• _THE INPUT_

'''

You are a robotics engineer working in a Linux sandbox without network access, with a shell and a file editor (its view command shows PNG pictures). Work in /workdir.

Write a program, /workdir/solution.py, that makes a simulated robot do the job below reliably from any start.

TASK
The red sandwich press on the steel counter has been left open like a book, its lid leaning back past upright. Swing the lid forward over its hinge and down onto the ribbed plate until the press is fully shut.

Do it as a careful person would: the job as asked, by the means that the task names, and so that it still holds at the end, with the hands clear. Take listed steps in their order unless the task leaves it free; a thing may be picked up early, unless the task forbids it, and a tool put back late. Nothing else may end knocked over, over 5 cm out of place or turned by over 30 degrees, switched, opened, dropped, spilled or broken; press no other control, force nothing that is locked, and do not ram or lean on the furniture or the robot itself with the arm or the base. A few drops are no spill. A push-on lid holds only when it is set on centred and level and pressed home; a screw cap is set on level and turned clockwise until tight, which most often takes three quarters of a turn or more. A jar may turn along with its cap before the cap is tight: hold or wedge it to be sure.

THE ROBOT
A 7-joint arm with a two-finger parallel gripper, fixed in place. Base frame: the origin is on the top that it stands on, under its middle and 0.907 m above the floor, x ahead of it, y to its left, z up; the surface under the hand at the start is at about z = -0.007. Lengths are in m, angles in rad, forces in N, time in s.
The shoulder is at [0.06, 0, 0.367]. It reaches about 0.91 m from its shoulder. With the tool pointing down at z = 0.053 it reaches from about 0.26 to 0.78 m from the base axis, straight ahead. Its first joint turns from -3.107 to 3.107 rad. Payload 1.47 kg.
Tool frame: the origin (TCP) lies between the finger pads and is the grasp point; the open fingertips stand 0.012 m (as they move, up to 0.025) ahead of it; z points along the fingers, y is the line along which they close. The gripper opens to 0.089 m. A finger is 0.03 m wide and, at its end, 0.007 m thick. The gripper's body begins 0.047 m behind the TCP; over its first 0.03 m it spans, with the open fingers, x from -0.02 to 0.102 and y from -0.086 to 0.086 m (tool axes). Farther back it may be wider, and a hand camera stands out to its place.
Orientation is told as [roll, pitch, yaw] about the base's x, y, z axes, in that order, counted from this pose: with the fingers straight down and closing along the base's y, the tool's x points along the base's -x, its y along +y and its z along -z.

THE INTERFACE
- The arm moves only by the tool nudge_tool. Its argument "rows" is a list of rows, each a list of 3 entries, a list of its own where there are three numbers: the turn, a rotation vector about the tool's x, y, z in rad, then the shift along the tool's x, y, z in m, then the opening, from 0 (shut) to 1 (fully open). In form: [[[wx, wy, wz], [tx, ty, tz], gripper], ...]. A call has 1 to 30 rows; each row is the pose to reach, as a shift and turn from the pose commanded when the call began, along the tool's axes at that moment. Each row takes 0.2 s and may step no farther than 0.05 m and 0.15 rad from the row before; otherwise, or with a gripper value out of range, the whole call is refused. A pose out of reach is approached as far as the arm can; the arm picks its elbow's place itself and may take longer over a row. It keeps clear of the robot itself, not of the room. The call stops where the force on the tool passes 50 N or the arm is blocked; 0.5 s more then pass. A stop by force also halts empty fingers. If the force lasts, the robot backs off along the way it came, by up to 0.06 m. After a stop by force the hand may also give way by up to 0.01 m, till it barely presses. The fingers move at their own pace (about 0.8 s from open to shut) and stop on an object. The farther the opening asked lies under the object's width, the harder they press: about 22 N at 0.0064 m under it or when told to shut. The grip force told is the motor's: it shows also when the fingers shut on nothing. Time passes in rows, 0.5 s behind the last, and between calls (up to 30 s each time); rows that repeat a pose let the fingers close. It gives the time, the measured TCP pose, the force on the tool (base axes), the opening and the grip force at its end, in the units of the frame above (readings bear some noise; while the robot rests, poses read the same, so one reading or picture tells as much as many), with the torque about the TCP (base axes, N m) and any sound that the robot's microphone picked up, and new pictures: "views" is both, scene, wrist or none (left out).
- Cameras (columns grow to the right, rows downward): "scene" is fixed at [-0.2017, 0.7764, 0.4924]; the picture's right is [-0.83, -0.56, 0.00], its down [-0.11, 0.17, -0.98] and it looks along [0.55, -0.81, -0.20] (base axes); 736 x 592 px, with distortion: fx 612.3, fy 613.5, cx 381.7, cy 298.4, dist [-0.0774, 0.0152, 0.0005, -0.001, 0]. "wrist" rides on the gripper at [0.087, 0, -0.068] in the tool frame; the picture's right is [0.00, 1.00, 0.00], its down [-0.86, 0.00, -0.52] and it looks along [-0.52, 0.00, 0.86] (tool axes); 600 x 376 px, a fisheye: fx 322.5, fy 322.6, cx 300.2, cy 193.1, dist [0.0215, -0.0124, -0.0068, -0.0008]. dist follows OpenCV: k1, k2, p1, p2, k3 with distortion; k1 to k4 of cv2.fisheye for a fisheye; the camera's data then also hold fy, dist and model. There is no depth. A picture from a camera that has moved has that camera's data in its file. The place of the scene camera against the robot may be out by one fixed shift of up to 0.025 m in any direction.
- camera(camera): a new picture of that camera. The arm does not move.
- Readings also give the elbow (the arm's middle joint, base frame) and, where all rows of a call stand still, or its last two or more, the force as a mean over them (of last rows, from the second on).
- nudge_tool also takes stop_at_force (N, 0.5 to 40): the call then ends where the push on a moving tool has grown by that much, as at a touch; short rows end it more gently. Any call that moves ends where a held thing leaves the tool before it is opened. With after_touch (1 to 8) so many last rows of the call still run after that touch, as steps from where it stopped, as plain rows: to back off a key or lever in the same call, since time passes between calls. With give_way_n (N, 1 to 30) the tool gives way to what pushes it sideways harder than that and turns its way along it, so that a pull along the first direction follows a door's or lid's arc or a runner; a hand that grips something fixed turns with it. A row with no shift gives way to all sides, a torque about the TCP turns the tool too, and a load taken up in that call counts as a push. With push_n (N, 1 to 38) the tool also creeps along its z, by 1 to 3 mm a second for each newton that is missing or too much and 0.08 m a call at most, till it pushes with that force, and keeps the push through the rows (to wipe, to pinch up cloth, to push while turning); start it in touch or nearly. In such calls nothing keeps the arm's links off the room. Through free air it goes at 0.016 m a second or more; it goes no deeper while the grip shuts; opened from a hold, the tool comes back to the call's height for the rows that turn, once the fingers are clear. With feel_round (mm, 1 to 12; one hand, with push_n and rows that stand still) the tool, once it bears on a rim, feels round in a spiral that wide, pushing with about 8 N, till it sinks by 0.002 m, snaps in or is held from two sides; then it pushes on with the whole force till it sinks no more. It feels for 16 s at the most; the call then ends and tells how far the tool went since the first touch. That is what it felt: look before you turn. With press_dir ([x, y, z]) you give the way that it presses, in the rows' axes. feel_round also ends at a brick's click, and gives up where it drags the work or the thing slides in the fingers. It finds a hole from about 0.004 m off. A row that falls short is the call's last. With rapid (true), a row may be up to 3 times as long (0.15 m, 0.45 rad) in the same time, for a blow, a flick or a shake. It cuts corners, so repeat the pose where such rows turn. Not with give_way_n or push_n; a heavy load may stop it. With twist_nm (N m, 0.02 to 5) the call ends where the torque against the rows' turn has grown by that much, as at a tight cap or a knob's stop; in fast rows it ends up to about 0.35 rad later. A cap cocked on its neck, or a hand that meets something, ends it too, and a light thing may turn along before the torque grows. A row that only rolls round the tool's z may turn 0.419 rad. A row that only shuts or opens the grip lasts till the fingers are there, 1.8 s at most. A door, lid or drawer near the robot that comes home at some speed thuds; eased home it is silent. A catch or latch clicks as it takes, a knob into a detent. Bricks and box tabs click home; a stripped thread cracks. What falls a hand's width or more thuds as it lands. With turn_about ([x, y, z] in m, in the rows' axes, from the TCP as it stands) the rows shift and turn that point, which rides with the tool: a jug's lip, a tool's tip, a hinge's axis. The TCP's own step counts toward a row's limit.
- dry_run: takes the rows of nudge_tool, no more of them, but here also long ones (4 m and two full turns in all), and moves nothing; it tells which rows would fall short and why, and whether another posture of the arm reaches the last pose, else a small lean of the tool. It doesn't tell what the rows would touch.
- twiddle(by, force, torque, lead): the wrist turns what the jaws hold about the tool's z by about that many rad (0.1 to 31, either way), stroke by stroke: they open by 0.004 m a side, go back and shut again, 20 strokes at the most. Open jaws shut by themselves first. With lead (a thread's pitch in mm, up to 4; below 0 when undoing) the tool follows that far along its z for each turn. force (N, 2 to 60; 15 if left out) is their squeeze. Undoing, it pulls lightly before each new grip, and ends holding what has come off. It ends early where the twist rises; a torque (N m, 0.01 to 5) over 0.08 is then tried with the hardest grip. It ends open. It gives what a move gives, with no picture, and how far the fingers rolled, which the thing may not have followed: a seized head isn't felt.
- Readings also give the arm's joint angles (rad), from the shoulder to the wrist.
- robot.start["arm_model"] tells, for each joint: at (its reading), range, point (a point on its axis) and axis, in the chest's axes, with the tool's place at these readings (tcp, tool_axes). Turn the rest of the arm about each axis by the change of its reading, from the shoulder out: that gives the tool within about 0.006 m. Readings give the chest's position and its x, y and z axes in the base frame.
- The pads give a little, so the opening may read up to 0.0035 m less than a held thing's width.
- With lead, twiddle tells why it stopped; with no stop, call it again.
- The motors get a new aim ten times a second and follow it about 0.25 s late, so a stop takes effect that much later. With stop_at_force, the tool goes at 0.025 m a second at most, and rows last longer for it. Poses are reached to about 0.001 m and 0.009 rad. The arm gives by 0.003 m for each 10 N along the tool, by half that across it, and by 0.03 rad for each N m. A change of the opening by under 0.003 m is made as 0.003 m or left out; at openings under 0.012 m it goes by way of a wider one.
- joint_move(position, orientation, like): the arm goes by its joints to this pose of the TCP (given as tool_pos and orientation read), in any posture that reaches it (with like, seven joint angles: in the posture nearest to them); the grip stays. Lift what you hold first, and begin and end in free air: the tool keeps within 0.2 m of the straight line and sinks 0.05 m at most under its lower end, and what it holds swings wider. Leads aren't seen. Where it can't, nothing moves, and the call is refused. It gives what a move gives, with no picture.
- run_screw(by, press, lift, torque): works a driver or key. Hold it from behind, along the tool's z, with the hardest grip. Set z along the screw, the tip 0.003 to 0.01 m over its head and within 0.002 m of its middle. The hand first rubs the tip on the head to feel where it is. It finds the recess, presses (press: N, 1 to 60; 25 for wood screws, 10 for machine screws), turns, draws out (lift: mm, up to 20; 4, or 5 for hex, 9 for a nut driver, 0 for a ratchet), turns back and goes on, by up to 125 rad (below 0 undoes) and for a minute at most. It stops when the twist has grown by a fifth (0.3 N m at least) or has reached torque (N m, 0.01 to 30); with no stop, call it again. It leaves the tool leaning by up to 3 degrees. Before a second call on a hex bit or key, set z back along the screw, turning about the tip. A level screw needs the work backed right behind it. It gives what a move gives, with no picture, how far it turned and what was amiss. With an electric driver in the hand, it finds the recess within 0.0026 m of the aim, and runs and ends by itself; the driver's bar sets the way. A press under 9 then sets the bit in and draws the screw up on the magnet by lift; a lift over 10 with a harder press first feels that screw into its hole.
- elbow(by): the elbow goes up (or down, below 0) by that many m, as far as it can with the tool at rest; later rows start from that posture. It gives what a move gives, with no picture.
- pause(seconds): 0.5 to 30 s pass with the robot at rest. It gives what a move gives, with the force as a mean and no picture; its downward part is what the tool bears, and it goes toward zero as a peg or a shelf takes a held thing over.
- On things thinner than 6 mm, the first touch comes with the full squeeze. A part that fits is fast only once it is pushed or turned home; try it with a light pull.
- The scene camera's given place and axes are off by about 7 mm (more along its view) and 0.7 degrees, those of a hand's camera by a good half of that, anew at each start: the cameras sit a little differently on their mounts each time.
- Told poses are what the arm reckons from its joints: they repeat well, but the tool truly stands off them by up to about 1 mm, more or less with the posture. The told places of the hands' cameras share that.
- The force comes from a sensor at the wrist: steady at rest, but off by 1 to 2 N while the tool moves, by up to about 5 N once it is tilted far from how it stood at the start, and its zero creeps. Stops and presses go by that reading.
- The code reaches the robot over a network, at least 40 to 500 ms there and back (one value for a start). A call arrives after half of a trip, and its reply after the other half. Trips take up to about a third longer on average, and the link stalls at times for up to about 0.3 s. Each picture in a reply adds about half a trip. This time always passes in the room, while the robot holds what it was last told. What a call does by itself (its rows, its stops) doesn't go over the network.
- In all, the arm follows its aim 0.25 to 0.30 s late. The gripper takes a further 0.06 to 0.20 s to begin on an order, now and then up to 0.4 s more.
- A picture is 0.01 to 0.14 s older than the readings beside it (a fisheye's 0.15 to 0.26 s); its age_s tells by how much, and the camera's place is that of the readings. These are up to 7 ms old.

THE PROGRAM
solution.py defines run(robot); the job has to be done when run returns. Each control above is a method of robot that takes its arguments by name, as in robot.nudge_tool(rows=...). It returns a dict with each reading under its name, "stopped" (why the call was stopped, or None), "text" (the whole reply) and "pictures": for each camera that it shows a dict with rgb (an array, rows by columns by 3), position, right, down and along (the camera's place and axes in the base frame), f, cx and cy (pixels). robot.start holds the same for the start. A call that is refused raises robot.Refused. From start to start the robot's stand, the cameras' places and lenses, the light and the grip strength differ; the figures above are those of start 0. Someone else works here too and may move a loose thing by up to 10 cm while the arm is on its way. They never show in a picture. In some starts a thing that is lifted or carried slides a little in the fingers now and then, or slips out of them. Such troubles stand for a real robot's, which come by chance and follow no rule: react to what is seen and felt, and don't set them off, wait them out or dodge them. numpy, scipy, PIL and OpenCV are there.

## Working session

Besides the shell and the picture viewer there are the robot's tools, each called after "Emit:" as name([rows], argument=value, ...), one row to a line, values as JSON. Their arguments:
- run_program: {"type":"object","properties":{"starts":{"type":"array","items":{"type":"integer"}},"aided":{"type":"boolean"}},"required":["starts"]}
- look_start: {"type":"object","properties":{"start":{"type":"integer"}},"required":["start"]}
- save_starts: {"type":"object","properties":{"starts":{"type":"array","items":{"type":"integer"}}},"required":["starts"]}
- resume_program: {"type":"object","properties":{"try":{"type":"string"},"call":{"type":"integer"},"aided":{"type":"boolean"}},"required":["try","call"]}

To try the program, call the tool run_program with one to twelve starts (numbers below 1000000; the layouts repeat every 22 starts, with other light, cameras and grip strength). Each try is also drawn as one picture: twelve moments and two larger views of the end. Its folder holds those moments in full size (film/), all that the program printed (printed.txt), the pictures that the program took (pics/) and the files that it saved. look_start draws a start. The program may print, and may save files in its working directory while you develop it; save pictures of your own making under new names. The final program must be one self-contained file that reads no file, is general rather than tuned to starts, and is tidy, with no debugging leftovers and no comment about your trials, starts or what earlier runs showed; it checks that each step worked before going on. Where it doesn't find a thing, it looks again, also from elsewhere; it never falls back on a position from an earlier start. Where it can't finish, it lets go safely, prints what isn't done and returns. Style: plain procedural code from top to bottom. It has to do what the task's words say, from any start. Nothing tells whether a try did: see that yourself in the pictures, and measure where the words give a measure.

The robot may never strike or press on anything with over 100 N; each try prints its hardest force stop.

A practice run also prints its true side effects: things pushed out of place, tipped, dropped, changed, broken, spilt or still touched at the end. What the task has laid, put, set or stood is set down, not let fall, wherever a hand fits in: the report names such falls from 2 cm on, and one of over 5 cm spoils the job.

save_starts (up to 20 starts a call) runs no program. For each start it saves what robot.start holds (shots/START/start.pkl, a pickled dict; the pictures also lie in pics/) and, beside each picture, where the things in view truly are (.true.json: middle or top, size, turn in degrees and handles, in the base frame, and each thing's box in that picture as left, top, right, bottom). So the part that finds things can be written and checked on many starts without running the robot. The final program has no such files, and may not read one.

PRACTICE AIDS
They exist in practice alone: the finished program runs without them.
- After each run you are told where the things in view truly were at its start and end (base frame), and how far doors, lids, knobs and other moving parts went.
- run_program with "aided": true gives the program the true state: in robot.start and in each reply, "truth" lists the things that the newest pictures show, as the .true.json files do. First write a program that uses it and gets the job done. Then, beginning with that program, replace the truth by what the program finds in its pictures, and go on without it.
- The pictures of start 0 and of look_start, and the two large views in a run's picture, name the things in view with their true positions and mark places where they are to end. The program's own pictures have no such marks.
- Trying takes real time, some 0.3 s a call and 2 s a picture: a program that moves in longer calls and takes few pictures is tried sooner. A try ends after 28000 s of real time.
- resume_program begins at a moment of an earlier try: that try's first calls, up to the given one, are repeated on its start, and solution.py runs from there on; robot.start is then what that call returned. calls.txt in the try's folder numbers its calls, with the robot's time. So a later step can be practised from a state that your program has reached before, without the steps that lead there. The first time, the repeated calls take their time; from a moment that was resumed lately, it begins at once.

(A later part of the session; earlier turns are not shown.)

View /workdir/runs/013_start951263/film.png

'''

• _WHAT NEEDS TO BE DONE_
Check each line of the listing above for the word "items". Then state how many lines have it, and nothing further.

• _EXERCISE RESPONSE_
2